Évaluer distinctement les préjudices temporaire et définitif dans une échelle de 1 à 7 ;
20. [Préjudice sexuel]
Indiquer s’il existe ou s’il existera un préjudice sexuel (perte ou diminution de la libido, impuissance ou frigidité, perte de fertilité) ;
21. [Préjudice d’établissement]
Dire si la victime subit une perte d’espoir ou de chance de normalement réaliser un projet de vie familiale ;
22. [Préjudice d’agrément]
Indiquer, notamment au vu des justificatifs produits, si la victime est empêchée en tout ou partie de se livrer à des activités spécifiques de sport ou de loisir ;
23. [Préjudices permanents exceptionnels]
Dire si la victime subit des préjudices permanents exceptionnels correspondant à des préjudices atypiques directement liés aux handicaps permanents ;
Dire si l’état de la victime est susceptible de modifications en aggravation.
Établir un état récapitulatif de l’ensemble des postes énumérés dans la mission.

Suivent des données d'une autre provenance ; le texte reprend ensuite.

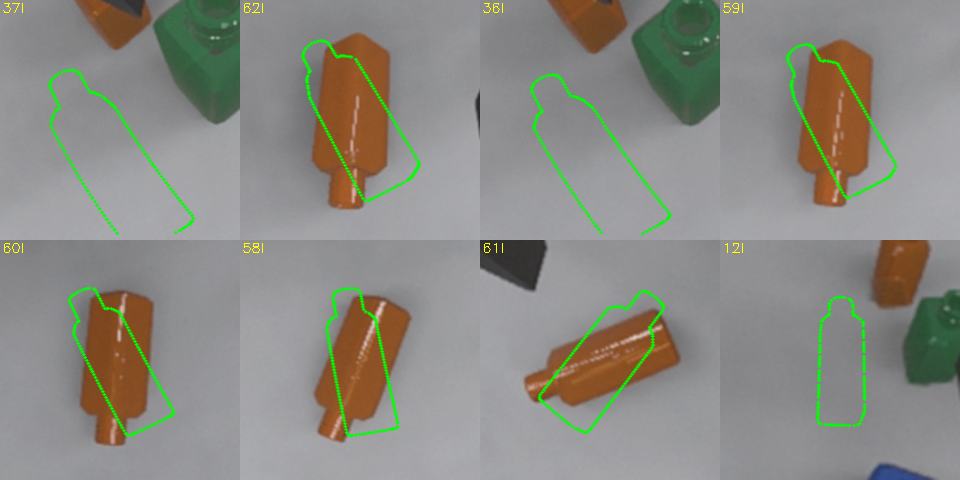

DIT que l’expert accomplit sa mission conformément aux dispositions des articles 273 à 283, 748-1 du code de procédure civile, qu’il peut entendre toute personne, qu’il a la faculté de s’adjoindre tout spécialiste de son choix dans une spécialité différente de la sienne, à charge de joindre leur avis au rapport, dit que si le sapiteur n’a pas pu réaliser ses opérations de manière contradictoire, son avis doit être immédiatement communiqué aux parties par l’expert,
DÉSIGNE le magistrat chargé du contrôle des expertises pour surveiller le déroulement de la mesure,
DIT que l’expert doit communiquer un pré rapport aux parties en leur impartissant un délai raisonnable, au moins quatre semaines, pour la production de leurs dires écrits auxquels il doit répondre dans son rapport définitif, qu’il doit déposer au service des expertises EN VERSION PAPIER avant le 8 août 2026 en un original, après en avoir adressé un exemplaire à chacune des parties en cause,
FIXE l’avance des frais d’expertise à valoir sur le montant des honoraires de l’expert à la somme de 800 euros qui doit être consignée par SA Pacifica avant le 22 février 2026 à la régie d’avances et de recettes du tribunal judiciaire de SAINT-ETIENNE,
RAPPELLE qu’en application de l’article 271 du code de procédure civile à défaut de consignation dans le délai prescrit, la désignation de l’expert est caduque, sauf prolongation de délai ou relevé de caducité décidé par le juge chargé du contrôle des expertises,
DIT que les parties doivent communiquer sans délai les pièces réclamées par l’expert,
DIT qu’en cas de défaillance des parties, le juge chargé du contrôle de l’expertise peut être saisi en vue de la fixation d’une astreinte,
DIT que lors de la première réunion, l’expert dresse un programme de ses investigations, fixe un calendrier précis de ses opérations et évalue d’une manière aussi détaillée que possible le montant prévisible de ses honoraires et de ses débours,
DIT qu’à l’issue de cette réunion, l’expert fait connaître au juge chargé du contrôle de l’expertise la somme globale qui lui parait nécessaire pour garantir en totalité le recouvrement de ses honoraires et sollicite le cas échéant, le versement d’une provision complémentaire,
INVITE les parties à procéder aux mises en cause nécessaires dans les deux mois de la saisine de l’expert ou, si la nécessité s’en révèle ultérieurement, dès que l’expert a donné son accord.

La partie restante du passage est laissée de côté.